If you have trouble prioritising the tsunami of email in your inbox, Microsoft’s Scott Hanselman has a trick that can help. Divide your inbox up into three simple categories: Inbox, CC and External.
Belle Beth Cooper explains what this looks like:
Scott uses filters to send incoming emails into three different inboxes: one for external emails (anyone outside his company), another for any emails he’s CC’d on, and a last one for all internal company emails sent directly to Scott.
- Inbox
- Inbox – CC
- Inbox – External
This is a really good way to manage the time and energy you put into processing emails, because you can prioritise external emails if you want to (as Scott does) without wasting time looking for them in your inbox — or getting distracted by internal emails instead.
You can do this any way you want — using folders, Gmail’s Multiple Inboxes feature or this (unsupported and possibly account-breaking) hack.
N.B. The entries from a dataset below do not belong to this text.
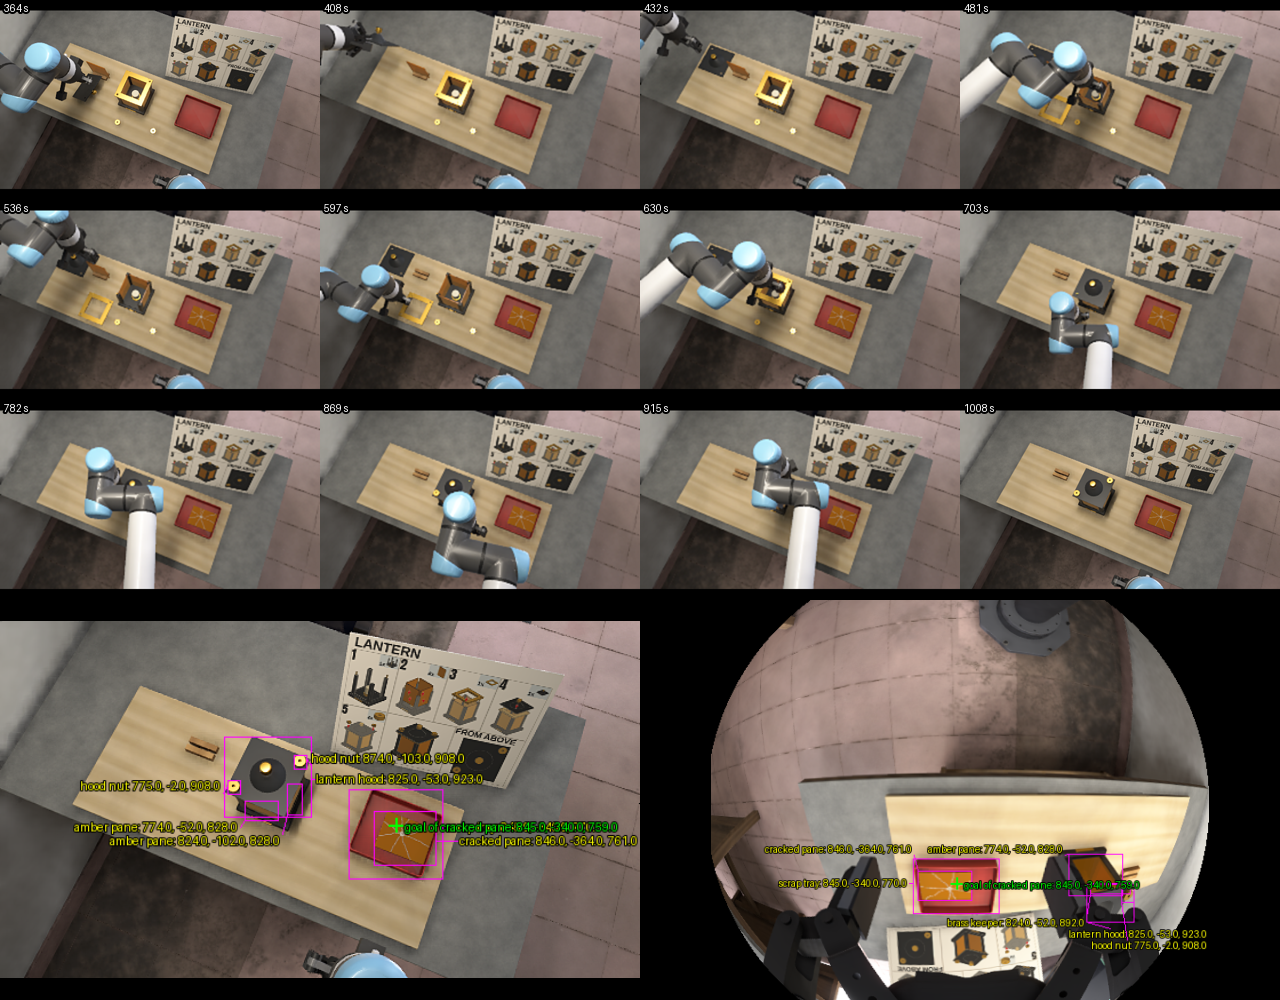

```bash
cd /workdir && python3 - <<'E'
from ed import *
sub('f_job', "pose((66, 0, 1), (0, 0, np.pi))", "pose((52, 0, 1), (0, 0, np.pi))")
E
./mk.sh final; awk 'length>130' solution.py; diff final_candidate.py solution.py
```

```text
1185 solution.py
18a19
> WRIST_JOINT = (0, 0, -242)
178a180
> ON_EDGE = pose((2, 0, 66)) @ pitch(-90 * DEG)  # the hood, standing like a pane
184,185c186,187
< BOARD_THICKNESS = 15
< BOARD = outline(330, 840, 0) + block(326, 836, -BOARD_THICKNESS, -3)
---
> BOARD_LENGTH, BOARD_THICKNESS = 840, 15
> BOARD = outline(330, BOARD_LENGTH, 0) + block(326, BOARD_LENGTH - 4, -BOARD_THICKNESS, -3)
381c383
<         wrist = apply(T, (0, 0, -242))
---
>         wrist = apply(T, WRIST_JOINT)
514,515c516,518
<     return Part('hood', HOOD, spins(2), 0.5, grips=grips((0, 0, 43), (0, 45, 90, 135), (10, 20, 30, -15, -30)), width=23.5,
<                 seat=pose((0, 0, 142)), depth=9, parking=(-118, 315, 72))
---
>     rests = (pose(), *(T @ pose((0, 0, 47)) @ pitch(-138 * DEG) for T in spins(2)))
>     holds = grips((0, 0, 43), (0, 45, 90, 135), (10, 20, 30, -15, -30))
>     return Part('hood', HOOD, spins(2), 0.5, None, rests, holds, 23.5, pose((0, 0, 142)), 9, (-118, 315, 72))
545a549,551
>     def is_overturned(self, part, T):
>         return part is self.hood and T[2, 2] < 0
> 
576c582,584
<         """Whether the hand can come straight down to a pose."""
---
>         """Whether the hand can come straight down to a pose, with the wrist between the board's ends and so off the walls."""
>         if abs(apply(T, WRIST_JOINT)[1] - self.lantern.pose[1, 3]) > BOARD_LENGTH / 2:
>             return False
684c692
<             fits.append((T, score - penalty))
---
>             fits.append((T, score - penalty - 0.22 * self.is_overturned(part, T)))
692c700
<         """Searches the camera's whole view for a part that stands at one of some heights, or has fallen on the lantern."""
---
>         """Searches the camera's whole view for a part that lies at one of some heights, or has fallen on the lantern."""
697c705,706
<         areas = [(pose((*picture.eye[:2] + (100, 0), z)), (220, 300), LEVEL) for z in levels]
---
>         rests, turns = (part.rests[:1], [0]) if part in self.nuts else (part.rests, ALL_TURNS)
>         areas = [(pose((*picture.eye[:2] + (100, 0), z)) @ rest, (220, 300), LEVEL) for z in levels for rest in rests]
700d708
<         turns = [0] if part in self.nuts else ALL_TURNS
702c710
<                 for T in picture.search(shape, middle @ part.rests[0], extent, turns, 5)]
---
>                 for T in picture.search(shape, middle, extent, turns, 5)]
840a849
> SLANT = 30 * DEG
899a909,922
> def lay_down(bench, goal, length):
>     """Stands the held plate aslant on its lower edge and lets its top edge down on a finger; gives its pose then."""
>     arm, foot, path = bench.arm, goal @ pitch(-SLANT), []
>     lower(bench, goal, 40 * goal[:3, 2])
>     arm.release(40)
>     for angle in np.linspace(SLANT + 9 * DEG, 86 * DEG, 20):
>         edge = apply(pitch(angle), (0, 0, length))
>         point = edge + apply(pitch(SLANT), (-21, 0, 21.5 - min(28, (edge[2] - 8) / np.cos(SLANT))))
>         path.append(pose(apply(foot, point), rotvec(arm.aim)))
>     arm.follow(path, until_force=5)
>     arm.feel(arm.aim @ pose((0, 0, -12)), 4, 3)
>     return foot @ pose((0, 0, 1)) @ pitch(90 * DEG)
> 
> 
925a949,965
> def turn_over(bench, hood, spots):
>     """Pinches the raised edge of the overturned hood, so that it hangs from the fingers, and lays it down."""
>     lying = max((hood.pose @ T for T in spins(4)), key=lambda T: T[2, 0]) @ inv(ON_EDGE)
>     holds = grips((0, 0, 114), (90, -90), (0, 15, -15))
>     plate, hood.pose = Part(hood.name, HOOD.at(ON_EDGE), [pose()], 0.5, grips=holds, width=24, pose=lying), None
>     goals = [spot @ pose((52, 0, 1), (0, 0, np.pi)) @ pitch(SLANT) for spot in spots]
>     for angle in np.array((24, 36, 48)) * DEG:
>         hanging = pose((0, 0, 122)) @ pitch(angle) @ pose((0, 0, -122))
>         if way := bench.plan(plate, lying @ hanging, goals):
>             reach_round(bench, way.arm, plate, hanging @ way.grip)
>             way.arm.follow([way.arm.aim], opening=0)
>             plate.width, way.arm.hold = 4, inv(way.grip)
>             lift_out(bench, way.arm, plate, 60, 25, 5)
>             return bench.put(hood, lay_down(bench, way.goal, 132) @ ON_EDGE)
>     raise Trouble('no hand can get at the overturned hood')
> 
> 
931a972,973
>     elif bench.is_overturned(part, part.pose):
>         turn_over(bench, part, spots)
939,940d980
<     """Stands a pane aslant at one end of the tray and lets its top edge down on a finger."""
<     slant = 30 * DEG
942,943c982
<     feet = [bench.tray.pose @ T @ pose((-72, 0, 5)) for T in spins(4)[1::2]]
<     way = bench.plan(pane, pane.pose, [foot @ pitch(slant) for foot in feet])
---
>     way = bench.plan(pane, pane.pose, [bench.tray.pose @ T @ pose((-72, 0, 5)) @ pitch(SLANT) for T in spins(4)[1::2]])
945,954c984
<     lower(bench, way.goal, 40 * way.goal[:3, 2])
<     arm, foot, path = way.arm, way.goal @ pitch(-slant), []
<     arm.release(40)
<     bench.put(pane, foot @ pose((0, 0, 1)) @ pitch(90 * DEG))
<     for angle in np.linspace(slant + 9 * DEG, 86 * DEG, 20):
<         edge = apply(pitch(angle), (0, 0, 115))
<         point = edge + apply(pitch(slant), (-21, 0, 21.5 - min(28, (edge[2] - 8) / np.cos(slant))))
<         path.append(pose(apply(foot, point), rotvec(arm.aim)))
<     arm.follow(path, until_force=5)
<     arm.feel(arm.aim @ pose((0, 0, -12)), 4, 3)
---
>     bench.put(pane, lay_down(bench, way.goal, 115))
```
I’ve been doing it for a while, and it’s much easier to know what to prioritise when you can see who the email is coming from at a glance.
How to Scale Yourself and Get More Done Than You Thought Possible [Zapier]
10 Realistic Ways to Keep Your Overflowing Inbox Under Control [Zapier via 99u]
Comments
6 responses to “Divide Your Inbox Into These Three Categories To Know What’s Important”
Or you keep your inbox clean, and actually DELETE or FILE things away when you’re done with them.
I used to do that.
Now I take the exact opposite approach. I don’t move or delete anything. Storage is cheap, indexing is fast and being able to definitely find something later on is OK. Saves having to wonder if I put a mail from John in the subfolder for John or the folder for Admin, Payroll, Cack, Project Lovely or whatever . I use Outlook’s Search Folders to “filter” mails into usable lists, including Flagging any that actually need follow-up. No scrolling, no subfolders, no PSTs, no waiting for searching (as mails are already “in” their Search Folder), can easily retrieve old mails and no deleting/moving messages around. It was a liberating change.
I also find that disabling incoming mail alerts and closing Outlook when wanting to get things done is a good productivity tip. As is explaining to all co-workers that I don’t do CC-ing – I won’t read/action anything where I’m only CC-ed. The content’s either for me, or not for me, don’t bug me with (usually arse-covering) cruft by CC-ing me.
I do exactly this and it works a charm. The cc folder was the biggest time saver and I explain the principle to people who get miffed that I didn’t reply to their ‘cc’.
Don’t know what planet you live on mate but i get 300+ a day with 30+ I need to respond to.
Automatic filters are necessary.
This is the way I work. My inbox is ONLY for stuff I’m currently working on. Once it’s been dealt with, it’ll either go into an appropriate subfolder/label, or get deleted. Unfortunately for me, my inbox is currently sitting at 200 emails…. D:
Unlike some others, I archive any mail in one big folder. In this day and age I don’t see the point of manually categorising mail after I’ve read it. Clients, be they web based or desktop applications, are pretty decent when it comes to searching so I find that more reliable than trying to remember which category I dragged an email into.
I do exactly this. I then have two quick steps set up – Archive Complete (mark as read, put into Archive folder) and Archive Incomplete (Flag for follow up, put into Archive folder).
So my inbox is things that are waiting to be sorted (which I generally do first thing in the morning while having a coffee, and either after lunch or before leaving for the day to make sure there’s nothing urgent) and my For Follow Up folder acts as a to do list.
I find this a lot more suitable than having a million different folders, especially since they tend to overlap (did I put it in the vendor’s folder or the clients? or the name of the campaign the lead came from? does the response from my boss go in his folder or the clients folder, if it was about a client? etc).
Overlapping folders was a concern for me, as well as determining when to create a new category, and if that was required whether to go back and reorganise the old mail or not.
That and even if I did sort onto folders, I’d inevitably have to perform a search still anyway once the folders got a few hundred emails in it.